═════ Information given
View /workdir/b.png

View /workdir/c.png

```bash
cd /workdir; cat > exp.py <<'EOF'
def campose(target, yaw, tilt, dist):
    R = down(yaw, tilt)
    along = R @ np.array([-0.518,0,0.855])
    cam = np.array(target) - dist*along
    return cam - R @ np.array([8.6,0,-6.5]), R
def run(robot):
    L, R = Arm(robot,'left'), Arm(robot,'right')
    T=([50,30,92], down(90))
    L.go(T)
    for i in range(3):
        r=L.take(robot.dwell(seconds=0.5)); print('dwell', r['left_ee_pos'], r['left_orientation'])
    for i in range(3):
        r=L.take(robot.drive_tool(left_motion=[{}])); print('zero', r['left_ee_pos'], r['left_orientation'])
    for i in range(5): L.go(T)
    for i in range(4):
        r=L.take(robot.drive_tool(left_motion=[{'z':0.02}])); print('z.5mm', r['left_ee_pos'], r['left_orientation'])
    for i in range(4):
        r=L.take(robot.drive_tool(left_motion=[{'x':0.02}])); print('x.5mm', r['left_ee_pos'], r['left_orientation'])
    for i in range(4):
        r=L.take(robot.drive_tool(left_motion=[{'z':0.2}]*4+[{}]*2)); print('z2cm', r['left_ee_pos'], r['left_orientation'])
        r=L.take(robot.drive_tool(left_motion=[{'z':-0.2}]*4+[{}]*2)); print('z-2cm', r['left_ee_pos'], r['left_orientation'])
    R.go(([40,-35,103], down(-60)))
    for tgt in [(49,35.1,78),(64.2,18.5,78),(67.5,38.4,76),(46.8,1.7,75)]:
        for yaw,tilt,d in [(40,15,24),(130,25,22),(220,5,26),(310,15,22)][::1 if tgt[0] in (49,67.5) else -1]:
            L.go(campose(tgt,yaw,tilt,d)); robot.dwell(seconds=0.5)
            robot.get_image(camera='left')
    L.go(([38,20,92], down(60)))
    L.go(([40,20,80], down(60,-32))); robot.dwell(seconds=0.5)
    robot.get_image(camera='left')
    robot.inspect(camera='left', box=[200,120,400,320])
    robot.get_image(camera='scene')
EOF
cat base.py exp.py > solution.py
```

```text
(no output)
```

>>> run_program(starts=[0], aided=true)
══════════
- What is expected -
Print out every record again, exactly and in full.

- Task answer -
View /workdir/b.png

View /workdir/c.png

```bash
cd /workdir; cat > exp.py <<'EOF'
def campose(target, yaw, tilt, dist):
    R = down(yaw, tilt)
    along = R @ np.array([-0.518,0,0.855])
    cam = np.array(target) - dist*along
    return cam - R @ np.array([8.6,0,-6.5]), R
def run(robot):
    L, R = Arm(robot,'left'), Arm(robot,'right')
    T=([50,30,92], down(90))
    L.go(T)
    for i in range(3):
        r=L.take(robot.dwell(seconds=0.5)); print('dwell', r['left_ee_pos'], r['left_orientation'])
    for i in range(3):
        r=L.take(robot.drive_tool(left_motion=[{}])); print('zero', r['left_ee_pos'], r['left_orientation'])
    for i in range(5): L.go(T)
    for i in range(4):
        r=L.take(robot.drive_tool(left_motion=[{'z':0.02}])); print('z.5mm', r['left_ee_pos'], r['left_orientation'])
    for i in range(4):
        r=L.take(robot.drive_tool(left_motion=[{'x':0.02}])); print('x.5mm', r['left_ee_pos'], r['left_orientation'])
    for i in range(4):
        r=L.take(robot.drive_tool(left_motion=[{'z':0.2}]*4+[{}]*2)); print('z2cm', r['left_ee_pos'], r['left_orientation'])
        r=L.take(robot.drive_tool(left_motion=[{'z':-0.2}]*4+[{}]*2)); print('z-2cm', r['left_ee_pos'], r['left_orientation'])
    R.go(([40,-35,103], down(-60)))
    for tgt in [(49,35.1,78),(64.2,18.5,78),(67.5,38.4,76),(46.8,1.7,75)]:
        for yaw,tilt,d in [(40,15,24),(130,25,22),(220,5,26),(310,15,22)][::1 if tgt[0] in (49,67.5) else -1]:
            L.go(campose(tgt,yaw,tilt,d)); robot.dwell(seconds=0.5)
            robot.get_image(camera='left')
    L.go(([38,20,92], down(60)))
    L.go(([40,20,80], down(60,-32))); robot.dwell(seconds=0.5)
    robot.get_image(camera='left')
    robot.inspect(camera='left', box=[200,120,400,320])
    robot.get_image(camera='scene')
EOF
cat base.py exp.py > solution.py
```

```text
(no output)
```

>>> run_program(starts=[0], aided=true)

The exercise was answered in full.